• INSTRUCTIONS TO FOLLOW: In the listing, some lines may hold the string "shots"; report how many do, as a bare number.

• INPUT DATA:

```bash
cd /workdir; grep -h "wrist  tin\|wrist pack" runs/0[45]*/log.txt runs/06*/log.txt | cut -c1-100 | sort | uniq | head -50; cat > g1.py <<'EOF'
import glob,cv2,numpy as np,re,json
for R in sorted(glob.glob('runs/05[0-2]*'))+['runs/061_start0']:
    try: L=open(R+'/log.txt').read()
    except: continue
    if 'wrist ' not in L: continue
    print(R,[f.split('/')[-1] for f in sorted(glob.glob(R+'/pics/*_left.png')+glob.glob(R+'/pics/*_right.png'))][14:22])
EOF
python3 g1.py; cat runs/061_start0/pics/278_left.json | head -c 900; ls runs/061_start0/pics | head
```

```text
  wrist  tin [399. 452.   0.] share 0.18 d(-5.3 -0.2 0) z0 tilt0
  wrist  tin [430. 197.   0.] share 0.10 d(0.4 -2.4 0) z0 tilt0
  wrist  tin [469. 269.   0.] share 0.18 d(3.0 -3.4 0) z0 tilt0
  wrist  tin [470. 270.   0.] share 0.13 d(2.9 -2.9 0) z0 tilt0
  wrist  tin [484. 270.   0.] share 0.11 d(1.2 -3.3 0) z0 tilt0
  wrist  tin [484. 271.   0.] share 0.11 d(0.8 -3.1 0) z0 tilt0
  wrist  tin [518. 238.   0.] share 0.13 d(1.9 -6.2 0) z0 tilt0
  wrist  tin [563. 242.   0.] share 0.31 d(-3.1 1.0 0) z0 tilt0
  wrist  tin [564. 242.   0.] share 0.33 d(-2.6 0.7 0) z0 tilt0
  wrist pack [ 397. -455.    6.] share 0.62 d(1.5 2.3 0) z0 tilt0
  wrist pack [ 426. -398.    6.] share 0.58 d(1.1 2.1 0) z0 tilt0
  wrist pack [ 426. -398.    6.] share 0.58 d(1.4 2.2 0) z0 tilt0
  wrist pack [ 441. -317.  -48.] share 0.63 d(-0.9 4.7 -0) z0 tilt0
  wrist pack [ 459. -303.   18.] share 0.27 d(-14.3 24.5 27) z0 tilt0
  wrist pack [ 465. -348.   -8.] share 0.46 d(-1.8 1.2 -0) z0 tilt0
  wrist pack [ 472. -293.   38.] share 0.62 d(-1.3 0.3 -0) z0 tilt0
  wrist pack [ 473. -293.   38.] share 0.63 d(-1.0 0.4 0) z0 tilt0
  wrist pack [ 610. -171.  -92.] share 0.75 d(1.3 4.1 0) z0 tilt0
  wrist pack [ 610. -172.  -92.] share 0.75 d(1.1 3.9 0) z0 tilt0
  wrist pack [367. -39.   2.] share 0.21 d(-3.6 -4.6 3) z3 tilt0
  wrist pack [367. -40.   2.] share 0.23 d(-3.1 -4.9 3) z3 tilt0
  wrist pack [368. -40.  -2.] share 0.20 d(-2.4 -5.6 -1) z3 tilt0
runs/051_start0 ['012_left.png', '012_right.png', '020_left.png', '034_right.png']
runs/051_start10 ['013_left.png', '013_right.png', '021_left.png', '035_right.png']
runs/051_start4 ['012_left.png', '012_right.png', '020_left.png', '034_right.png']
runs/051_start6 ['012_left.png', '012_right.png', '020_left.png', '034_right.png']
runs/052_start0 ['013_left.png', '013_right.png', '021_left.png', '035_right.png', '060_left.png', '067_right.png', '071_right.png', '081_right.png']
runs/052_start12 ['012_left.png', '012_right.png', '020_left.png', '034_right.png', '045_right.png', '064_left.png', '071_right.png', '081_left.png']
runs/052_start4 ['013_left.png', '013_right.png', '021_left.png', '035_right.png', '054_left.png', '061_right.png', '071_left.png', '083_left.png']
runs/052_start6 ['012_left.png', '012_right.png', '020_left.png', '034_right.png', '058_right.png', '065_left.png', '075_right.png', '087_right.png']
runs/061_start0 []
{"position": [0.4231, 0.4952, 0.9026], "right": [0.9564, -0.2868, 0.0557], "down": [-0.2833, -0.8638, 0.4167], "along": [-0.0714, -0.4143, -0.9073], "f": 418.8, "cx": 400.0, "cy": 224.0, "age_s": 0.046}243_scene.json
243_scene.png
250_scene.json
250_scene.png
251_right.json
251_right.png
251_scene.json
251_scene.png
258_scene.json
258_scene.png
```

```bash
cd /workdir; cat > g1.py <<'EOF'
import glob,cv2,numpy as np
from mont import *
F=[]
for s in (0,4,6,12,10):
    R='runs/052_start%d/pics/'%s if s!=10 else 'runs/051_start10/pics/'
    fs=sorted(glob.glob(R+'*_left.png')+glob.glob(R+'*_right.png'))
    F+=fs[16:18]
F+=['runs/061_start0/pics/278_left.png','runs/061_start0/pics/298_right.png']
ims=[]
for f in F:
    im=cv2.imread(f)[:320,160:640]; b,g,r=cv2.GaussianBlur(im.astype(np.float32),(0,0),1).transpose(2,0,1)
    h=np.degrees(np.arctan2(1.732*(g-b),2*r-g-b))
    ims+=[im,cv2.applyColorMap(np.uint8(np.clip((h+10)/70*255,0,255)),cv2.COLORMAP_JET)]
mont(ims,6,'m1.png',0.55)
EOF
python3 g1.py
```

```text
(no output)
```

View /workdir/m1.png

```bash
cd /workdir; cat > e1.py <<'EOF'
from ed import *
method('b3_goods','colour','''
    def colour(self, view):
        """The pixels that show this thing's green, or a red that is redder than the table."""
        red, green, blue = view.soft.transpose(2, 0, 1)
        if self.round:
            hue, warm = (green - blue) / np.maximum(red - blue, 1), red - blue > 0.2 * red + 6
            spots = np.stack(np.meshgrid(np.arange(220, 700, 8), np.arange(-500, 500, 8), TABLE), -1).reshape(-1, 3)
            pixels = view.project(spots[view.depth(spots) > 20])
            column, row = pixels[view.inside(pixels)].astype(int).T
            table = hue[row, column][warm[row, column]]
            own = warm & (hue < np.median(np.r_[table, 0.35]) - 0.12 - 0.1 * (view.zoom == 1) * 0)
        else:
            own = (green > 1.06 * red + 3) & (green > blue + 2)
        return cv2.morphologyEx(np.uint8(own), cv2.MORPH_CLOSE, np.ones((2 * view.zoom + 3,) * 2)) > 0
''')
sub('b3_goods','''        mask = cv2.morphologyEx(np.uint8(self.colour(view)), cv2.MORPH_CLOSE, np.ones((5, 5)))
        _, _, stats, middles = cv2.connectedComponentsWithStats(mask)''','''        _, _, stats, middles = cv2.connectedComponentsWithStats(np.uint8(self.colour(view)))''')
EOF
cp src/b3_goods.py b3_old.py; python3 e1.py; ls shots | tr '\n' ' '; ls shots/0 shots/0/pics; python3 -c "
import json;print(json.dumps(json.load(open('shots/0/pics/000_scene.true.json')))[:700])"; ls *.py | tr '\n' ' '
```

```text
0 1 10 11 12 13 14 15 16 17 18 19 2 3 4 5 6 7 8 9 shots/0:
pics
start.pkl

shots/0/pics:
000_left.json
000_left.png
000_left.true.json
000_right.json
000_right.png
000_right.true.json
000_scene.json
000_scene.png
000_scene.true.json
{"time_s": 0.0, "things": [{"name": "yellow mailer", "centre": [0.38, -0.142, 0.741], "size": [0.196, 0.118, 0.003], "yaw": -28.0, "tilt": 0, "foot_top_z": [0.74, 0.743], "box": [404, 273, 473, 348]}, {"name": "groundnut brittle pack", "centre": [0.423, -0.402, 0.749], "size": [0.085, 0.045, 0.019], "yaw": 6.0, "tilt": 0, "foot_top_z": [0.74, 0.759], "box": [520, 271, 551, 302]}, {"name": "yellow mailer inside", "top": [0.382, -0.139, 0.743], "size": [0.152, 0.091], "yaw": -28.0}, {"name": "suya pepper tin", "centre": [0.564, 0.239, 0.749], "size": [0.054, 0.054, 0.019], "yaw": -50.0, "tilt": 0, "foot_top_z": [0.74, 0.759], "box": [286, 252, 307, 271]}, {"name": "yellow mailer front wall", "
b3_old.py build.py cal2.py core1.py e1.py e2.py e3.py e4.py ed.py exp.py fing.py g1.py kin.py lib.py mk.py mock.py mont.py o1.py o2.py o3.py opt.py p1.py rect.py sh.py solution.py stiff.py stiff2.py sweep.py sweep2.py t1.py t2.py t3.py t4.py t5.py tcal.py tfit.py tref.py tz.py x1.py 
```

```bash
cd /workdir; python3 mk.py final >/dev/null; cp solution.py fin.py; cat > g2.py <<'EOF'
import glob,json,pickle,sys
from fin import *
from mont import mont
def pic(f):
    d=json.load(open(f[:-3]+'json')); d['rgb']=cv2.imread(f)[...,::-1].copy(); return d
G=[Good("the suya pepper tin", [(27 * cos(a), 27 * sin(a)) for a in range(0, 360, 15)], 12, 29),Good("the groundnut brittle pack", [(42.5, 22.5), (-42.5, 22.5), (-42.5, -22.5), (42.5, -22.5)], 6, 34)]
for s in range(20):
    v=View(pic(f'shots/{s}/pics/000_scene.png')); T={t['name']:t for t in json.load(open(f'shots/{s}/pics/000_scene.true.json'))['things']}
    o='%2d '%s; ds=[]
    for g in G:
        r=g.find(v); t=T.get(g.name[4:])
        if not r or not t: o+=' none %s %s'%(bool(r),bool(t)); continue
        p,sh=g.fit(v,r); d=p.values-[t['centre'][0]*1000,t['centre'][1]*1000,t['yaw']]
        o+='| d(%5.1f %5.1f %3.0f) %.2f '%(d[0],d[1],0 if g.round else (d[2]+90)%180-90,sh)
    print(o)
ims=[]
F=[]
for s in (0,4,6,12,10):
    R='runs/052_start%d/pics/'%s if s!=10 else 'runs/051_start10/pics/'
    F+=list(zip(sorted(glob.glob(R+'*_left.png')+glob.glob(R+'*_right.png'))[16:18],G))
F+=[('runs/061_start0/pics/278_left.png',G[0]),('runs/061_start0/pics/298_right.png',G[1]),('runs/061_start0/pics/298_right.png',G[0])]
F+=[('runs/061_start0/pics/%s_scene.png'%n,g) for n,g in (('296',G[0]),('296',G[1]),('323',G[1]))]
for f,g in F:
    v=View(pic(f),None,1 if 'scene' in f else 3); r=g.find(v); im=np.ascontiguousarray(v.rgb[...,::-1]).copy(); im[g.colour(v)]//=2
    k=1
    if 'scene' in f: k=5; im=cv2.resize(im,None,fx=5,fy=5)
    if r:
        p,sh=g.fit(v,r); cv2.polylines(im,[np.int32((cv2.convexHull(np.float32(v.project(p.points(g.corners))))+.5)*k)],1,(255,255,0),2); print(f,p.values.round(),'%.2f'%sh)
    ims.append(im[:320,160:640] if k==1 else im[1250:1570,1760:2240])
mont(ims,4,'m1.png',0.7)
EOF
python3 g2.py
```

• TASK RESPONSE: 5